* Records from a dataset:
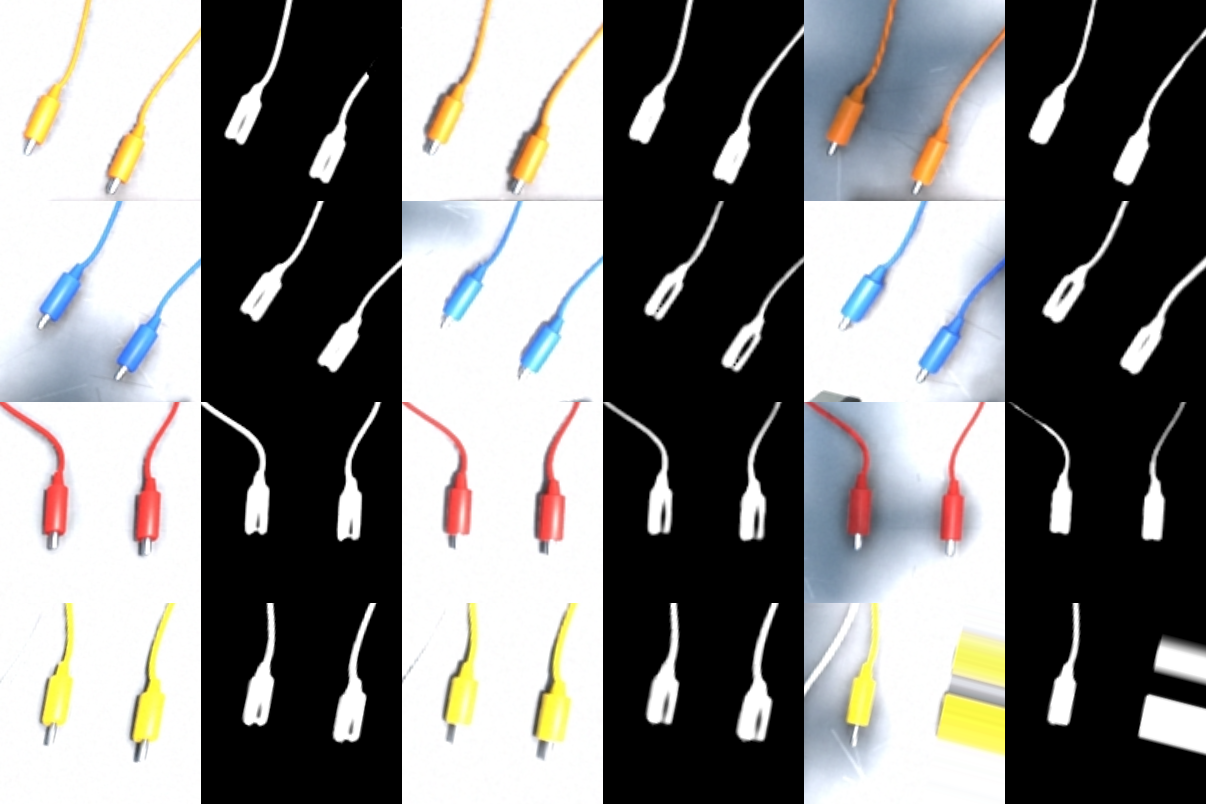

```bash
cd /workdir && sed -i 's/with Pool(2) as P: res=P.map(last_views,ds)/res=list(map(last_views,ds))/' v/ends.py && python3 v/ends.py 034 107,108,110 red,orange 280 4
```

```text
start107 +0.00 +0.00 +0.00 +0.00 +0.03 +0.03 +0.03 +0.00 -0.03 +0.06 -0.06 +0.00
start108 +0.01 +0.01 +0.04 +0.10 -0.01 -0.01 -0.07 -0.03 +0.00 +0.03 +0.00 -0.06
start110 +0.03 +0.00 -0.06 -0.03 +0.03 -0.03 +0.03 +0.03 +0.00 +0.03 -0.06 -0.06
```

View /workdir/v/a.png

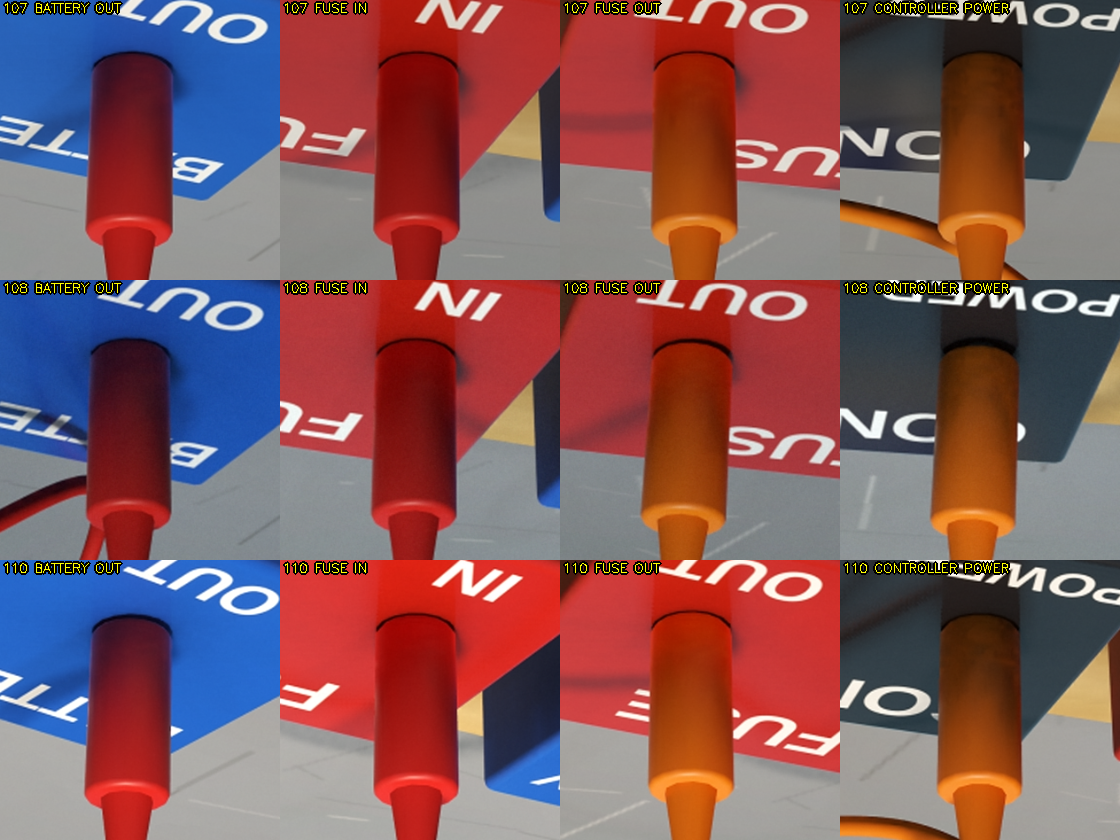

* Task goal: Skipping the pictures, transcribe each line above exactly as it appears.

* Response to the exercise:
```bash
cd /workdir && sed -i 's/with Pool(2) as P: res=P.map(last_views,ds)/res=list(map(last_views,ds))/' v/ends.py && python3 v/ends.py 034 107,108,110 red,orange 280 4
```

```text
start107 +0.00 +0.00 +0.00 +0.00 +0.03 +0.03 +0.03 +0.00 -0.03 +0.06 -0.06 +0.00
start108 +0.01 +0.01 +0.04 +0.10 -0.01 -0.01 -0.07 -0.03 +0.00 +0.03 +0.00 -0.06
start110 +0.03 +0.00 -0.06 -0.03 +0.03 -0.03 +0.03 +0.03 +0.00 +0.03 -0.06 -0.06
```

View /workdir/v/a.png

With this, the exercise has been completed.